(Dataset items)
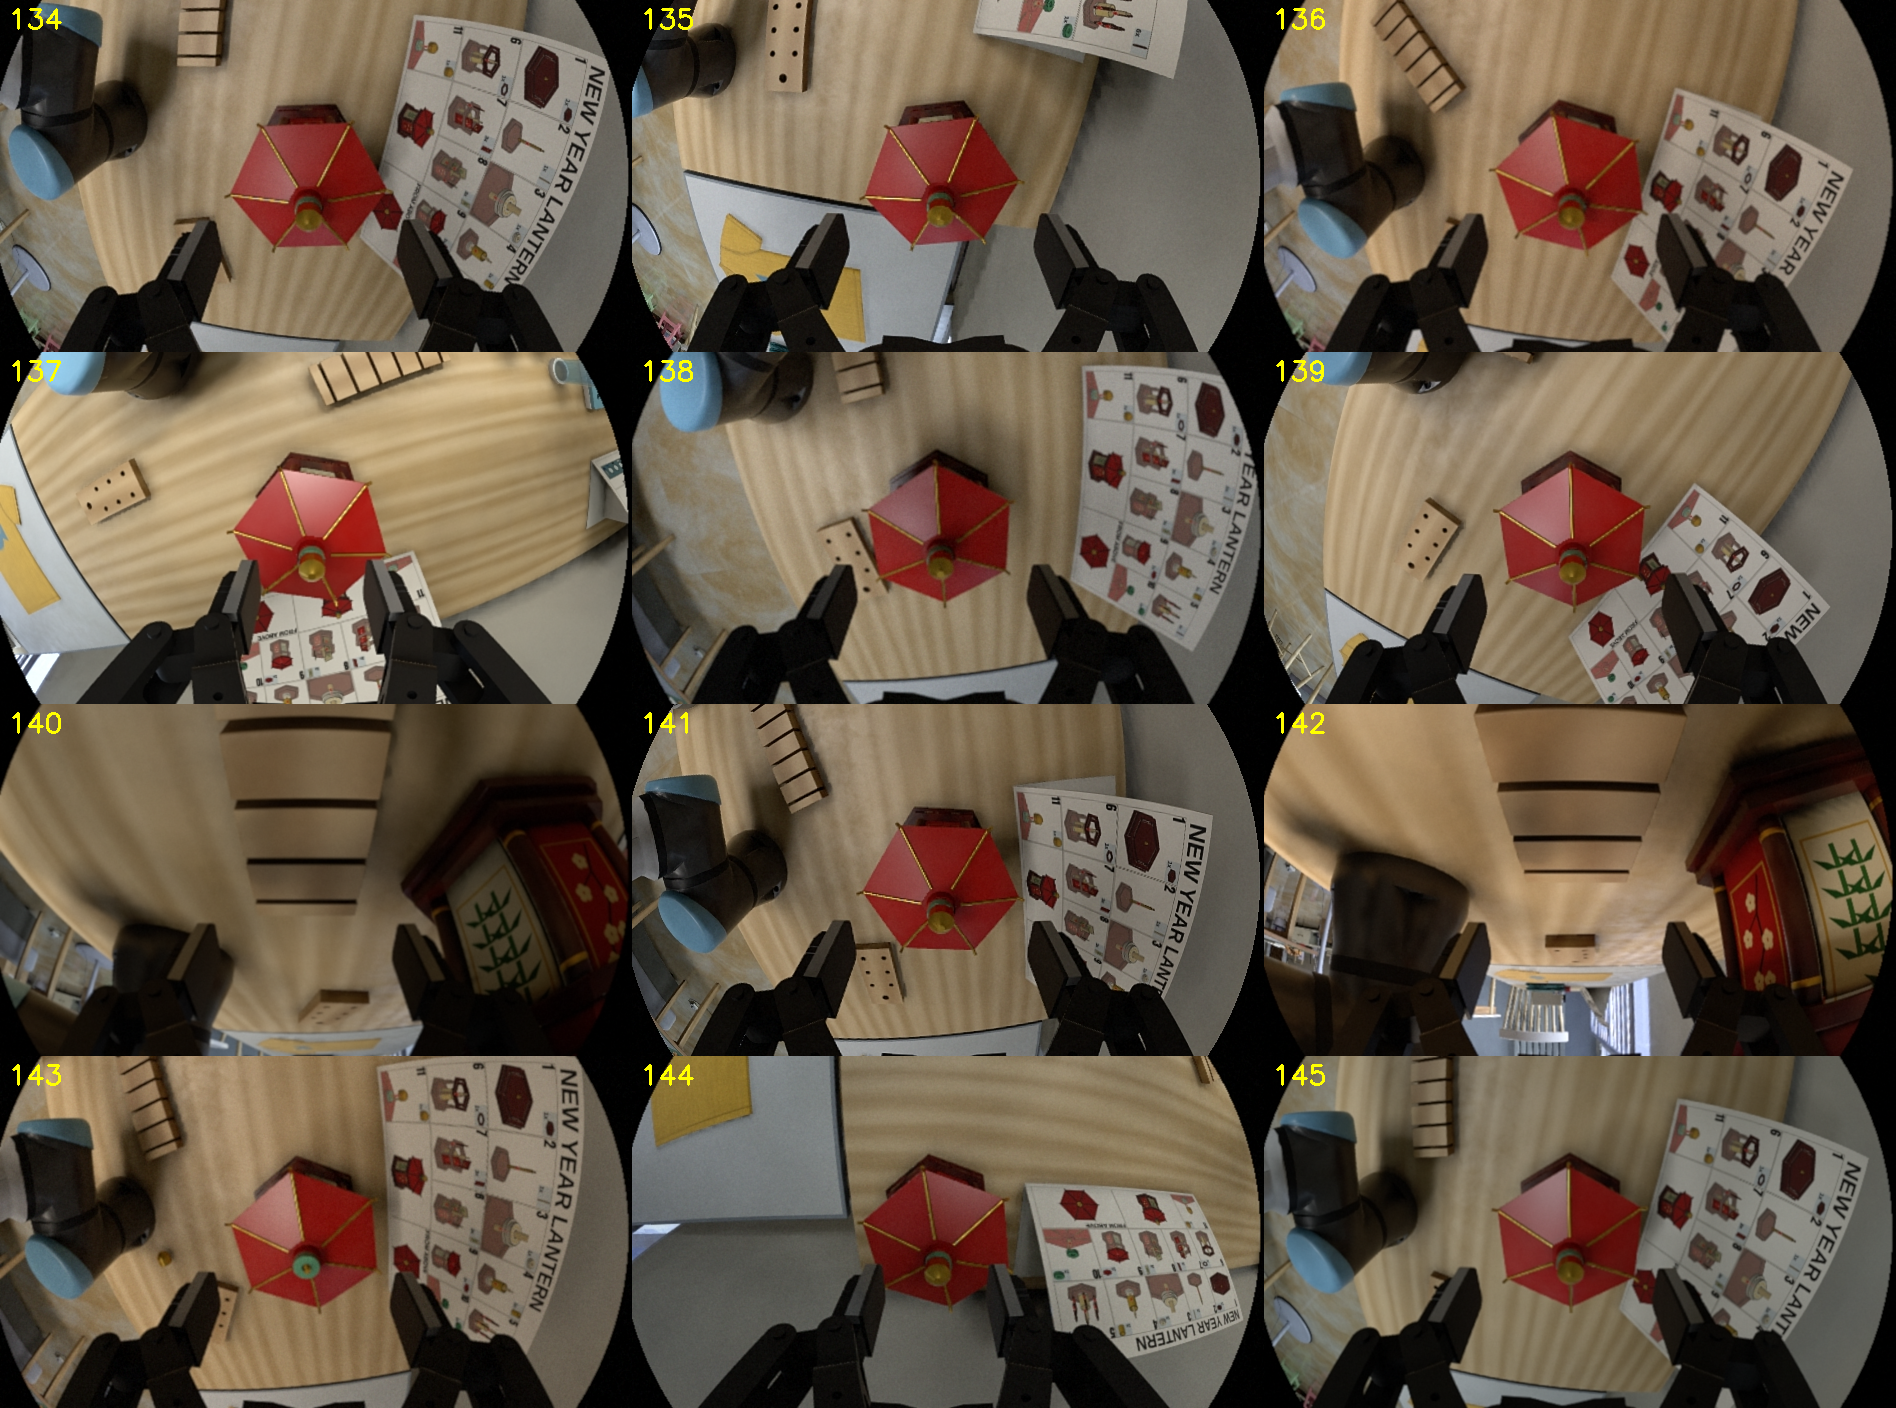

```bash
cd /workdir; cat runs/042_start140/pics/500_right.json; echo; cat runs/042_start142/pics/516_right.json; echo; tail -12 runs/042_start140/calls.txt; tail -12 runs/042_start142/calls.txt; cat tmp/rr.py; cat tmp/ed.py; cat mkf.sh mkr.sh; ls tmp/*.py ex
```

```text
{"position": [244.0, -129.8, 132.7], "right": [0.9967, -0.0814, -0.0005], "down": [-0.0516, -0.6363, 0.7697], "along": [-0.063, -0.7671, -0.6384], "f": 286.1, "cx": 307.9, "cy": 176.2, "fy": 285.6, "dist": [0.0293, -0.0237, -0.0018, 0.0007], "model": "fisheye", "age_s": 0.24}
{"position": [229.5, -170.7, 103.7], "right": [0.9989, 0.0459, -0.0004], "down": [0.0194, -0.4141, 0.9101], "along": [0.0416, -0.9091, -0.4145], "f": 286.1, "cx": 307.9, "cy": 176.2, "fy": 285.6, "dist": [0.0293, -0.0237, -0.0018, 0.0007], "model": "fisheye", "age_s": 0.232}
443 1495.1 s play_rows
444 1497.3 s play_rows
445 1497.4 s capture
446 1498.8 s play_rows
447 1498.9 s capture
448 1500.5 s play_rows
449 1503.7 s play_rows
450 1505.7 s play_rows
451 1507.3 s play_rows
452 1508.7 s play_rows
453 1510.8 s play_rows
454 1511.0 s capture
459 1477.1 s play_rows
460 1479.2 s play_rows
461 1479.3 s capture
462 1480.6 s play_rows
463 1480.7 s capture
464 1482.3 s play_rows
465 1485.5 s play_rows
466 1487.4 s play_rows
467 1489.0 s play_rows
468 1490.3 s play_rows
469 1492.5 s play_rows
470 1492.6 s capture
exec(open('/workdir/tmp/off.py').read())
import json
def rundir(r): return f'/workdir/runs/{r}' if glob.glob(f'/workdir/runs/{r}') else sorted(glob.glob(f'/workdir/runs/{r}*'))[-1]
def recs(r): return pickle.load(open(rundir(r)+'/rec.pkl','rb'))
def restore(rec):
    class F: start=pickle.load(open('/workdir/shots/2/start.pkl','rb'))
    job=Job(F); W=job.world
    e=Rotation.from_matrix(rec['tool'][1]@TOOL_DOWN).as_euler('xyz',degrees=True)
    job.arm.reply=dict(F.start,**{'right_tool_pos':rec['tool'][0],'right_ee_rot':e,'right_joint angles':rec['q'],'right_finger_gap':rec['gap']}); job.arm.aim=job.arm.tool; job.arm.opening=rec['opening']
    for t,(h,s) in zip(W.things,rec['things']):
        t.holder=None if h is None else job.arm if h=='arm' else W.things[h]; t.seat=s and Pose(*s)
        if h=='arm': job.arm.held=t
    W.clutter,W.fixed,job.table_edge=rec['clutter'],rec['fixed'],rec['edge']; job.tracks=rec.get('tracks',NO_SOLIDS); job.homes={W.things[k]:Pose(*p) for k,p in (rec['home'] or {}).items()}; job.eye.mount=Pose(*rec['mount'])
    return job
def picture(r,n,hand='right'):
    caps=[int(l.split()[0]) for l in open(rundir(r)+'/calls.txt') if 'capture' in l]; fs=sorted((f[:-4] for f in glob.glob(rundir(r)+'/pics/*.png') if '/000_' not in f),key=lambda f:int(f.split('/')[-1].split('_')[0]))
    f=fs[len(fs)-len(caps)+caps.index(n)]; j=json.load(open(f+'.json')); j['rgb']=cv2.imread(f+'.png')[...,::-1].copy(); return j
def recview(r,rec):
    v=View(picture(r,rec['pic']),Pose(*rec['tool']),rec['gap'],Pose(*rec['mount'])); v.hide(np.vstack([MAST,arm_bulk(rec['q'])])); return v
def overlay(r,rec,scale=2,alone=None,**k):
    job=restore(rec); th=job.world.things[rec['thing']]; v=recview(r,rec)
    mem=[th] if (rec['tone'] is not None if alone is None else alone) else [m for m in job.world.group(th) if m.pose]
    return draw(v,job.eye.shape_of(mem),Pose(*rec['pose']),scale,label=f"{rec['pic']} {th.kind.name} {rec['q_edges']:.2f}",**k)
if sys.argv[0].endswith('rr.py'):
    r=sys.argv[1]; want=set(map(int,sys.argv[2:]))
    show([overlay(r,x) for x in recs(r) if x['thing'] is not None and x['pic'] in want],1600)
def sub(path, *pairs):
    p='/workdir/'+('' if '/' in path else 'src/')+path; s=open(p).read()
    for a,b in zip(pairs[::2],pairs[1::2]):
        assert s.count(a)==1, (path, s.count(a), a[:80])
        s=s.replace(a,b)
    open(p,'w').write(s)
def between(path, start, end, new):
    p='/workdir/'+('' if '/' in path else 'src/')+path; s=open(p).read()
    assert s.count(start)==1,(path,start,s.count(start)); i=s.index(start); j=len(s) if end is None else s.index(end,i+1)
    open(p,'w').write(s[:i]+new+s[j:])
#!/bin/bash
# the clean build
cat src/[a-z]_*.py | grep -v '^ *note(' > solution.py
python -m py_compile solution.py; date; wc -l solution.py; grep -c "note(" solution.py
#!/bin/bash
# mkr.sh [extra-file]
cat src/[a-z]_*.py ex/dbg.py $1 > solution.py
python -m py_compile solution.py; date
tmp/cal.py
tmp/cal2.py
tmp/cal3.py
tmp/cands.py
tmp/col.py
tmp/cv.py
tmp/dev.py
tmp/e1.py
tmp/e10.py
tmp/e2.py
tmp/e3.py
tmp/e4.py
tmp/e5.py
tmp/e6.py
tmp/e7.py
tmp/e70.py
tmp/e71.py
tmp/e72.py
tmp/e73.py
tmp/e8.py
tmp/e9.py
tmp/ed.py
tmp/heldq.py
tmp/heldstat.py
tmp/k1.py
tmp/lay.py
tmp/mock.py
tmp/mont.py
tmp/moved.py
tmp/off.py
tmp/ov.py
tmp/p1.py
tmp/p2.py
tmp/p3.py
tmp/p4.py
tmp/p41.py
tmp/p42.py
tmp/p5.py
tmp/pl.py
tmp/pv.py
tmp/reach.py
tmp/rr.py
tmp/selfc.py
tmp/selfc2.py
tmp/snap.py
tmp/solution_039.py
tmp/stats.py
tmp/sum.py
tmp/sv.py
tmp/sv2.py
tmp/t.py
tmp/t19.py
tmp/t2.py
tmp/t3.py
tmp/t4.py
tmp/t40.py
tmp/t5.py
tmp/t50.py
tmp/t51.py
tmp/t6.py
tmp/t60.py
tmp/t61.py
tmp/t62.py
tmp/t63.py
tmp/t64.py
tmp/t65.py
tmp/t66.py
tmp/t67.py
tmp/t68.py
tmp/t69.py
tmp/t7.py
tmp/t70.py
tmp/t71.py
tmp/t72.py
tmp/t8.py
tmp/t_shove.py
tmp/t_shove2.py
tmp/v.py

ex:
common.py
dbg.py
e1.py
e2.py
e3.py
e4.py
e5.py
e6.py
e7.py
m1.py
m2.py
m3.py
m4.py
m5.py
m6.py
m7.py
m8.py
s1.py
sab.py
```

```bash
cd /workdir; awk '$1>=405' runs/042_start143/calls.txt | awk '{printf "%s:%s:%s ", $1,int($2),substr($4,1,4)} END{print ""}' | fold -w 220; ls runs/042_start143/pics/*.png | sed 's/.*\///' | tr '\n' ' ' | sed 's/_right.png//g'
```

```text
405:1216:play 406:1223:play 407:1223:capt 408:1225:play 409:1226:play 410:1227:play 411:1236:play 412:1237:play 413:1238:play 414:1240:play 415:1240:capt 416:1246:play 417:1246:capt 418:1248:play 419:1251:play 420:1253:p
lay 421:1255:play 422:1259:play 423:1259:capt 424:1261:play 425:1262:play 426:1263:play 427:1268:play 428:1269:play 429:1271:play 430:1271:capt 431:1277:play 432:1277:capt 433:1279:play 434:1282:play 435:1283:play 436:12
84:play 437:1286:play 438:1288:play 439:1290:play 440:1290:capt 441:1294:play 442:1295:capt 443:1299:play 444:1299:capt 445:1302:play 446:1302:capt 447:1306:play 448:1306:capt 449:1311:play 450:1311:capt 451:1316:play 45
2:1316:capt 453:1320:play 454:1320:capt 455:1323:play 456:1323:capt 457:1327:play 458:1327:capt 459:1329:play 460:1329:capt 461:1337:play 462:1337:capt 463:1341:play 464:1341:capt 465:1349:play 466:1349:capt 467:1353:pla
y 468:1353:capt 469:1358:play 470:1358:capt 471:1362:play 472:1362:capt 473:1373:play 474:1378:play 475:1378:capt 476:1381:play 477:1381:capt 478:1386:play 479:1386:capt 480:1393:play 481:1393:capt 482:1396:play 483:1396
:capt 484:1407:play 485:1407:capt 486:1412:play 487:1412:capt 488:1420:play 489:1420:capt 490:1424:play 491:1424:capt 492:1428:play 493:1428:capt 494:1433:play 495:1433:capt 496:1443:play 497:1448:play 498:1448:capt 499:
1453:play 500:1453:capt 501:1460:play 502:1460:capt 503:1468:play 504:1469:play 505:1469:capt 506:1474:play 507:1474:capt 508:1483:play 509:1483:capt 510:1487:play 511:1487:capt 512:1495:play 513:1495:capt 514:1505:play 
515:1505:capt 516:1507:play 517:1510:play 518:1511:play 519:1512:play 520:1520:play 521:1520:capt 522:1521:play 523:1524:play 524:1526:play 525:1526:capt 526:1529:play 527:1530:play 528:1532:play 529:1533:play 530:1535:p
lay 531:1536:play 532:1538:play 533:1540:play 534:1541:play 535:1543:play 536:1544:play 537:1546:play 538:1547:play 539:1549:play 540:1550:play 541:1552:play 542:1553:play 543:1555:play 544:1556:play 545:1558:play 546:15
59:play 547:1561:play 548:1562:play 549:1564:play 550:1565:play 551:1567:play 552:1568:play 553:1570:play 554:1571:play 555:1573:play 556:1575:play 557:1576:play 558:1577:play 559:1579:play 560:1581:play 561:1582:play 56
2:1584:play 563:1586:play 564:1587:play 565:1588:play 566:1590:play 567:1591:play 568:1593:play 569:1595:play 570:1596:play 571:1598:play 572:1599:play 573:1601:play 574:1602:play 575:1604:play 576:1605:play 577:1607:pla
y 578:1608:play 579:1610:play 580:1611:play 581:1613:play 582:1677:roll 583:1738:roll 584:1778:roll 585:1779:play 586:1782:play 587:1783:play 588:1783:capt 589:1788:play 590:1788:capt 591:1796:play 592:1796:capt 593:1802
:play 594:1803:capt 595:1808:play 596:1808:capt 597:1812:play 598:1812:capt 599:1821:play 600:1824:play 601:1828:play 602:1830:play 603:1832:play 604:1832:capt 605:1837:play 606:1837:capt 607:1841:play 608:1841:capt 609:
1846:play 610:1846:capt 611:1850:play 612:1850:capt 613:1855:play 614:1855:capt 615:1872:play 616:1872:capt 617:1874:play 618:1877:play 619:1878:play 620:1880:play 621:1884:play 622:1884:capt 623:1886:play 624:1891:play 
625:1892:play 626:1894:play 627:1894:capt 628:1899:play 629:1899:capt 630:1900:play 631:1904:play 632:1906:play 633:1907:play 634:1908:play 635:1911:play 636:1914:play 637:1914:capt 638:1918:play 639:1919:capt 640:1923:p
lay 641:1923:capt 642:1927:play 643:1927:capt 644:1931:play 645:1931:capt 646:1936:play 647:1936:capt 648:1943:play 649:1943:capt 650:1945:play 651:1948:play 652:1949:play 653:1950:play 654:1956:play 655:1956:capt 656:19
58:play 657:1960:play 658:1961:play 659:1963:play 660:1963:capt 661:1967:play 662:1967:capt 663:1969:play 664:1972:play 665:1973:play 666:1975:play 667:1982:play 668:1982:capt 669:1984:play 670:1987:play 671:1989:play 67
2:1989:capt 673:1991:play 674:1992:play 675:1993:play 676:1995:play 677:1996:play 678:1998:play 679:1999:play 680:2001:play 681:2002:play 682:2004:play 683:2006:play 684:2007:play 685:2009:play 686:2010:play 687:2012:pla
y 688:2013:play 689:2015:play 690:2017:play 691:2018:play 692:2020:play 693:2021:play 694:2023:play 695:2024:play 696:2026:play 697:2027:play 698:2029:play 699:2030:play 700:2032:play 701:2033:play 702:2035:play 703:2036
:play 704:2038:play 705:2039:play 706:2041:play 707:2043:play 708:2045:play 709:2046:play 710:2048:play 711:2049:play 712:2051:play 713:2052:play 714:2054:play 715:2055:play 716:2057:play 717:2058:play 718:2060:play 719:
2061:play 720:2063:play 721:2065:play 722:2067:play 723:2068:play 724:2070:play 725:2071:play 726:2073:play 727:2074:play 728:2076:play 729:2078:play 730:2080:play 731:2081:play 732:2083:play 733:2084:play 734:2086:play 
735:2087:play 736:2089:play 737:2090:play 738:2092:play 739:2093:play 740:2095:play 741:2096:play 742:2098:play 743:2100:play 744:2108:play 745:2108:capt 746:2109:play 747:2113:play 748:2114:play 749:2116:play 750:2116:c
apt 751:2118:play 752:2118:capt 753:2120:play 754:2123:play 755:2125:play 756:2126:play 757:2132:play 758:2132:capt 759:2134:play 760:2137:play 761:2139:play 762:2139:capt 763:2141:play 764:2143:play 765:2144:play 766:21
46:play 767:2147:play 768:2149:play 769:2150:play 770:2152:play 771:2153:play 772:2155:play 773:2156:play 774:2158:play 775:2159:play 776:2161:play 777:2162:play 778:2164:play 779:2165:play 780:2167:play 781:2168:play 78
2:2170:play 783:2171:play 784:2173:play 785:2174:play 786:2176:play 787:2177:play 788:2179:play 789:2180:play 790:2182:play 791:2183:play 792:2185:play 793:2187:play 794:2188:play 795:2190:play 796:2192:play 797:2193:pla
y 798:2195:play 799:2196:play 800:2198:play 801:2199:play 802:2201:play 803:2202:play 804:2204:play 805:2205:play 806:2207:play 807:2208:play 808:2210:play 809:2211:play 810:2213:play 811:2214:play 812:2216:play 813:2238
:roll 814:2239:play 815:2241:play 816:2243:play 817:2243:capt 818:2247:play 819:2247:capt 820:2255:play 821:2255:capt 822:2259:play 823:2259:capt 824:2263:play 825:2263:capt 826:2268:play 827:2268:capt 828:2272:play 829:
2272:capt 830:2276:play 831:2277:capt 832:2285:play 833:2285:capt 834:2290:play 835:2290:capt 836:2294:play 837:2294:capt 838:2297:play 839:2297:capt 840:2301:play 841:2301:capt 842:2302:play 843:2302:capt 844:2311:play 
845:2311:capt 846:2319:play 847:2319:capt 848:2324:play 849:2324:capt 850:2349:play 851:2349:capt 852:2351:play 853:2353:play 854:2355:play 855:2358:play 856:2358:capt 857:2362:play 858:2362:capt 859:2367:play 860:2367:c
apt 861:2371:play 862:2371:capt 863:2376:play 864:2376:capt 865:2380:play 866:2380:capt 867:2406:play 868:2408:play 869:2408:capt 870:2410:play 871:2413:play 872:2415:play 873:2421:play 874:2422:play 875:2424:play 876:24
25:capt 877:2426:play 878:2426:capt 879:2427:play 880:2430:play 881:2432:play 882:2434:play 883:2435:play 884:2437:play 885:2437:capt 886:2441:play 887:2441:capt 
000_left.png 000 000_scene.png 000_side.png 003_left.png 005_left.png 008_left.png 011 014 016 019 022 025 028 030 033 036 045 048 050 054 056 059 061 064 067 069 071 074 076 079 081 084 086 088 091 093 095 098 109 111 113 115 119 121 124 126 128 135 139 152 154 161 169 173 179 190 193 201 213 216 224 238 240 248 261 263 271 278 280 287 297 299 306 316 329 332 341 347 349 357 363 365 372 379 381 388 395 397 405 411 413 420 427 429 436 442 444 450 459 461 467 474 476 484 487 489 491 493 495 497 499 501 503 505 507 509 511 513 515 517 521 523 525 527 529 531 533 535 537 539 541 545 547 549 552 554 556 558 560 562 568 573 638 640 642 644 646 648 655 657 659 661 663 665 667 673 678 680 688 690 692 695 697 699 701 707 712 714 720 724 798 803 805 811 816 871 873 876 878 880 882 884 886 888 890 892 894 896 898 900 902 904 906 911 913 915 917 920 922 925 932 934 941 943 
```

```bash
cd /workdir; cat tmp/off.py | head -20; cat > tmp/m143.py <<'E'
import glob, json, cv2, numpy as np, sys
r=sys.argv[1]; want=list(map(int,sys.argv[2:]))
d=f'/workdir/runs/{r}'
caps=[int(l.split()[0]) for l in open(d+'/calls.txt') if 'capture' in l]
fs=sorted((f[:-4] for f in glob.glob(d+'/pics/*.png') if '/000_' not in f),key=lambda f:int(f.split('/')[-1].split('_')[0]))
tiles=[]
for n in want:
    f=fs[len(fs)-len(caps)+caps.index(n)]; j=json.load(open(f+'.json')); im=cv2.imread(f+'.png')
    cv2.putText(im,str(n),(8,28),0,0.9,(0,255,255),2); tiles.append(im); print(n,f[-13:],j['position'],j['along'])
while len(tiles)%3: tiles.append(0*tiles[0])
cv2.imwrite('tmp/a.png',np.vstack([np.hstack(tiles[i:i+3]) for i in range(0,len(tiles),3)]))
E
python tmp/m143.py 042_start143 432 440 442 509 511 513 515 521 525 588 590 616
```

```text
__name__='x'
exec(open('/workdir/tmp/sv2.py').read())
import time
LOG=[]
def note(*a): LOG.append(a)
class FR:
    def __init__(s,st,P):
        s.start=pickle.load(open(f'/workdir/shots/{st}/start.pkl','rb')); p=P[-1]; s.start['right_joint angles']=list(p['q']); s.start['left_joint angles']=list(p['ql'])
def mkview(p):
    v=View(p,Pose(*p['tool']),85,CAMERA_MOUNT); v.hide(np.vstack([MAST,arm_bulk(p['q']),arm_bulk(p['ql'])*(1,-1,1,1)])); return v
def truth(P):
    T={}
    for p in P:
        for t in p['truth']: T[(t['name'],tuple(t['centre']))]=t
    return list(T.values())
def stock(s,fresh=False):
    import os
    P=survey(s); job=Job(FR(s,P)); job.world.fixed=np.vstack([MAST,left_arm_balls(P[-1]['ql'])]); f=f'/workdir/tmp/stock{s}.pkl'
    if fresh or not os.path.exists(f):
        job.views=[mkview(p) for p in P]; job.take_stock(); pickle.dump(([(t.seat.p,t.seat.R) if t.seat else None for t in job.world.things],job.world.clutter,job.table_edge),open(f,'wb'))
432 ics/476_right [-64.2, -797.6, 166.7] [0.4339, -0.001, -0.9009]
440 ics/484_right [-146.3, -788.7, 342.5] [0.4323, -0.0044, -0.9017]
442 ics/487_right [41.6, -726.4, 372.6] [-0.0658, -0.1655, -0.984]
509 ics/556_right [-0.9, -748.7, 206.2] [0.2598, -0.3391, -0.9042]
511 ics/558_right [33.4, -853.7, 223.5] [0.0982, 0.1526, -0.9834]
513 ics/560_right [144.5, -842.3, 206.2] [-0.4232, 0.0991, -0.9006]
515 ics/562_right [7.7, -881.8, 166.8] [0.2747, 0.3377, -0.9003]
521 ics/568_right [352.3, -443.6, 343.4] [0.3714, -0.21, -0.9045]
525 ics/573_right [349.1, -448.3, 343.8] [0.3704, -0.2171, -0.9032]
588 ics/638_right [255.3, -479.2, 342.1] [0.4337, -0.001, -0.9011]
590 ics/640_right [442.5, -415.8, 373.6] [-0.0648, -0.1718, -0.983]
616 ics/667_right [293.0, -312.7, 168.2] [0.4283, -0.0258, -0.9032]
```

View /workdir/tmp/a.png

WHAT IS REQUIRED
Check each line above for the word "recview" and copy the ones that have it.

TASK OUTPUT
def recview(r,rec):
    job=restore(rec); th=job.world.things[rec['thing']]; v=recview(r,rec)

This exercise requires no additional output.